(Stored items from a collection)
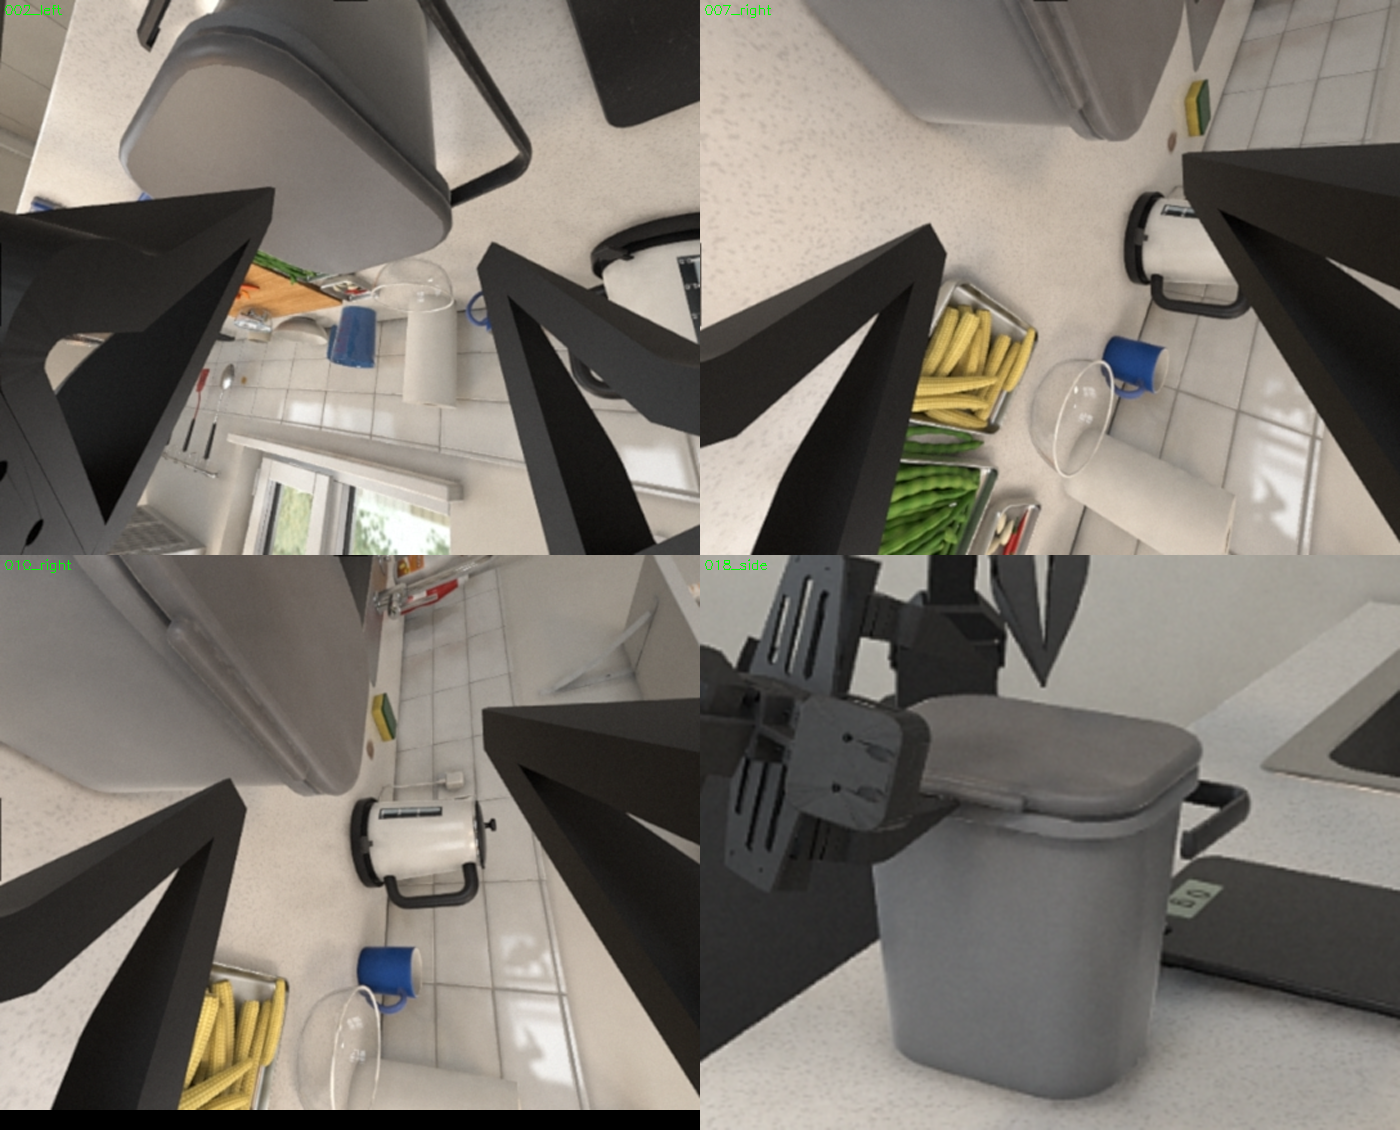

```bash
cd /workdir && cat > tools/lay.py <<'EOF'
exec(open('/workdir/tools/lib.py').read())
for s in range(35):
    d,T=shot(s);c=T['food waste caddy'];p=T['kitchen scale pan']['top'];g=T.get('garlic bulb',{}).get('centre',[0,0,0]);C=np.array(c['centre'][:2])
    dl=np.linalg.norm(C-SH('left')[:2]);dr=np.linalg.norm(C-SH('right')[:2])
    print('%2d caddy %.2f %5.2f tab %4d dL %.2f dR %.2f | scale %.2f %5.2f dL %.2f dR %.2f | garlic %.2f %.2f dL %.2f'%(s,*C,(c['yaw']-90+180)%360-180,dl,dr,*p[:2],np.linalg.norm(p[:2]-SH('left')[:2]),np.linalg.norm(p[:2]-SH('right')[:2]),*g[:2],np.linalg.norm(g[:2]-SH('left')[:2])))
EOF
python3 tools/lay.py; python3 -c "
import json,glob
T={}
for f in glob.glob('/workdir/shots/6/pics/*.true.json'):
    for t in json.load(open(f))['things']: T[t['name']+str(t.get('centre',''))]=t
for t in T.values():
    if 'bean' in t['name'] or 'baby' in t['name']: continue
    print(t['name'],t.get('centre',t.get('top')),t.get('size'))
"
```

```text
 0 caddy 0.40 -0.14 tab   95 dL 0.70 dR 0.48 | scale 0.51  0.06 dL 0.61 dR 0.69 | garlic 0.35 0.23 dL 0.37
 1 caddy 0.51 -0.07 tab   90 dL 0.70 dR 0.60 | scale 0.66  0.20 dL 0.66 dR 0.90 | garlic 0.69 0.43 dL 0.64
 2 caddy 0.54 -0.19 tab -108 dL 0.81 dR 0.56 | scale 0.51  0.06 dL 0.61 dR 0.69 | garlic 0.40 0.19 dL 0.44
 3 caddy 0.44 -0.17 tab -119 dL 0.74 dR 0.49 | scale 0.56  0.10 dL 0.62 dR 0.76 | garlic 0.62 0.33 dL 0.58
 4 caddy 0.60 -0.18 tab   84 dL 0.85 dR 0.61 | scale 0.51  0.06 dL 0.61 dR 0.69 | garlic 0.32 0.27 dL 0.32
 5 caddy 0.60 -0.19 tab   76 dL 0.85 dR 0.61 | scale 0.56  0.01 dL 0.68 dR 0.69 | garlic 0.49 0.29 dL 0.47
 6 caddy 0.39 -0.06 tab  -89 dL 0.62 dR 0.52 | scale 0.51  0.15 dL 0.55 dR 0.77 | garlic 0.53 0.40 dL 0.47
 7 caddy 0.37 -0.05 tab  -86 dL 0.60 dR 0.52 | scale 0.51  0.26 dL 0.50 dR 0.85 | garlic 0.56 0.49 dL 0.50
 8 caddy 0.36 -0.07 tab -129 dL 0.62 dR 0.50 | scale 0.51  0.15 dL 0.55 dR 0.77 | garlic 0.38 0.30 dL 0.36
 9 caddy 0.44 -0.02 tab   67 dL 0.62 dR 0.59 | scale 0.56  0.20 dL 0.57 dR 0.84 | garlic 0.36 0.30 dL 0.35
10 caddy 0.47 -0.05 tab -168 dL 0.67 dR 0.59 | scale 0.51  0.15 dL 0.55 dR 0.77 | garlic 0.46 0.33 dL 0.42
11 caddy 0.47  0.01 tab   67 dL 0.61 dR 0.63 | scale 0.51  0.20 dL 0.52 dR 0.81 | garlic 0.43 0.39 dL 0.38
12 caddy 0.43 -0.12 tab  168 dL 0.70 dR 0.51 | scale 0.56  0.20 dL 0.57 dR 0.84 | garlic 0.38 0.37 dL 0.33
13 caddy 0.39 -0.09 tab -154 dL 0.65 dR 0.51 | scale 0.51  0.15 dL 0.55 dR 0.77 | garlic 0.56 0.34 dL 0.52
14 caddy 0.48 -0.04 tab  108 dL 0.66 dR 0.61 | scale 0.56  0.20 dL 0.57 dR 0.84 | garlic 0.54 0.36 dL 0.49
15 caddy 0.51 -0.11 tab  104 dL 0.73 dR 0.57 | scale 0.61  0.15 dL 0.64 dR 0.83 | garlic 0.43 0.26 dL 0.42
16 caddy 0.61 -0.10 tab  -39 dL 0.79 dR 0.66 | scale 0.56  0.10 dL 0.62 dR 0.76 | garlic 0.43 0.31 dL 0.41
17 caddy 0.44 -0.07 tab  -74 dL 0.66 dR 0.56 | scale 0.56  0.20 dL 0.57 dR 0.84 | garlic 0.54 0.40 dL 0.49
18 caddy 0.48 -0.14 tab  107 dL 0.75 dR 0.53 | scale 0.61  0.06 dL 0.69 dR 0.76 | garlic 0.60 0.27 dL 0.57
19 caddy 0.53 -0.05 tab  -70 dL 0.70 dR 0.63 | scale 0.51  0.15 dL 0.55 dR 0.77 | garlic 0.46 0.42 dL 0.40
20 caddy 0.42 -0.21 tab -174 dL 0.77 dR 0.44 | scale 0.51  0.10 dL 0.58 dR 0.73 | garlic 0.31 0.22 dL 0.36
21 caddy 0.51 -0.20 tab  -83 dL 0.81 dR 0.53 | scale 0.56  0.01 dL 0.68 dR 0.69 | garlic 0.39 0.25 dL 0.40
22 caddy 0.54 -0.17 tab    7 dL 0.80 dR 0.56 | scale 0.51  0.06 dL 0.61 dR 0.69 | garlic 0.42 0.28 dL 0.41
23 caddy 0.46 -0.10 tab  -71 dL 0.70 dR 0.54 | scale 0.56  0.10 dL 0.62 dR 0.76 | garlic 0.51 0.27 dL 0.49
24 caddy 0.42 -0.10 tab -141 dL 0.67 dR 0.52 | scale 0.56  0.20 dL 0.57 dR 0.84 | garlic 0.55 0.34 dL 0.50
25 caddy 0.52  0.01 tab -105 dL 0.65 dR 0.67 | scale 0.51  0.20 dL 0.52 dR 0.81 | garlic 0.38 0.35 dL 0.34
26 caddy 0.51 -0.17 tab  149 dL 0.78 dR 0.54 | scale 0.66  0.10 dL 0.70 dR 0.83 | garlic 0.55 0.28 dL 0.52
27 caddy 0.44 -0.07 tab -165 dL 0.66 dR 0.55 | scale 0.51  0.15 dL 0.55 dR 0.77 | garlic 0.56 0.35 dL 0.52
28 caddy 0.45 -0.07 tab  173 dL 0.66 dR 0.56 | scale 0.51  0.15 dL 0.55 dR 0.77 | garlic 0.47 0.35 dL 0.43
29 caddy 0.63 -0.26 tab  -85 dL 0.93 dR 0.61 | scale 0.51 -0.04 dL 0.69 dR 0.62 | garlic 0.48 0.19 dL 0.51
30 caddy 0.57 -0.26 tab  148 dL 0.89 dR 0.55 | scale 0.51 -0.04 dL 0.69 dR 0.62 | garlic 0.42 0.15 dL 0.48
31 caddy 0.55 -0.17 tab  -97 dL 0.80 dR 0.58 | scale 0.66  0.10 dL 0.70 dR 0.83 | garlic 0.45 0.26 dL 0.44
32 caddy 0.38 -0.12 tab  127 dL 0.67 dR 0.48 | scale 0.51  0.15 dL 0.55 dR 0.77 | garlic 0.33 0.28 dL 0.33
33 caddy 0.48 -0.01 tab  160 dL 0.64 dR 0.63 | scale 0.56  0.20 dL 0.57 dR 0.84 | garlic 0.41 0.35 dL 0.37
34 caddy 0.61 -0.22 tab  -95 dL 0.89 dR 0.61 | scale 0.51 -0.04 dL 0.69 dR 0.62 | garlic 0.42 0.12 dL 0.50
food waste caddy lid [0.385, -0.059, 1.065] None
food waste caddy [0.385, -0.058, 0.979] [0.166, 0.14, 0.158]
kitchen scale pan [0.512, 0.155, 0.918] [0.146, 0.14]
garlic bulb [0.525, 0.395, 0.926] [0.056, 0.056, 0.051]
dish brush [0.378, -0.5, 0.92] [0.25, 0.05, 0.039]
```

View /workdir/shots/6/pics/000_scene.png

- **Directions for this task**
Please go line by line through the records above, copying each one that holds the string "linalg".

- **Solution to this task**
    dl=np.linalg.norm(C-SH('left')[:2]);dr=np.linalg.norm(C-SH('right')[:2])
    print('%2d caddy %.2f %5.2f tab %4d dL %.2f dR %.2f | scale %.2f %5.2f dL %.2f dR %.2f | garlic %.2f %.2f dL %.2f'%(s,*C,(c['yaw']-90+180)%360-180,dl,dr,*p[:2],np.linalg.norm(p[:2]-SH('left')[:2]),np.linalg.norm(p[:2]-SH('right')[:2]),*g[:2],np.linalg.norm(g[:2]-SH('left')[:2])))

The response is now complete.